Особого материального расслоения среди колонистов заметно не было. Все встреченные нами немцы выглядели сыто и были одеты в добротную зимнюю одежду европейского покроя. Мужчины были тщательно выбриты, женщины носили не головные платки, а теплые меховые шапки, похожие на чепцы. Хозяйство немцы вели общинным способом, в значительной степени выравнивающим доходы, и даже столыпинская реформа была им не указ. Нищих здесь никогда не было, а если случалось кому из них впасть в нищету, то его родственники и соседи помогали ему, засевали своими семенами его поле, давали скотину и инвентарь.

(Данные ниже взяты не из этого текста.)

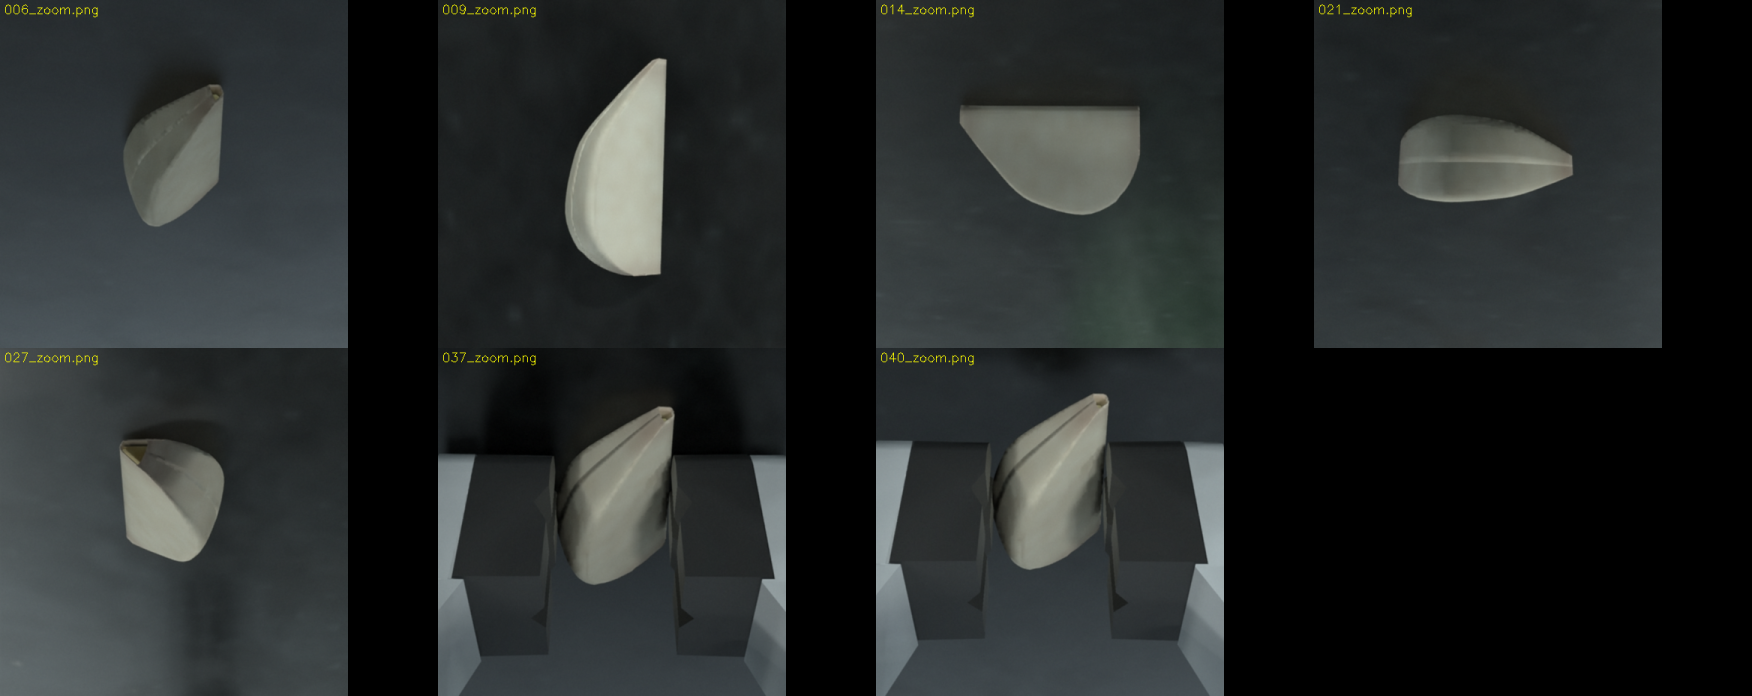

Занимались немецкие колонисты в основном производством зерновых на продажу и на экспорт, выращивая значительную часть так называемого товарного зерна. Причем еврейские хлеботорговцы-перекупщики тут конкретно отдыхали, ибо немецкие колонисты имели свои сбытовые организации и к услугам на стороне не обращались. В этом, возможно, и крылась еще одна причина такой зажиточности, поскольку львиная доля торговой маржи не оседала в карманах жадных спекулянтов.
Особое внимание к жизни немецких колонистов, как человек, знающий толк в крестьянской жизни, проявил Нестор Махно. В районе Гуляйполя было тоже немало немецких поселений, но за время своей девятилетней отсидки в «Бутырках» Махно подзабыл реалии сельской жизни. Вернувшись же домой, он сразу был втянут в политику, и разобраться в том, что произошло в селе за время его вынужденного отсутствия, ему было трудно.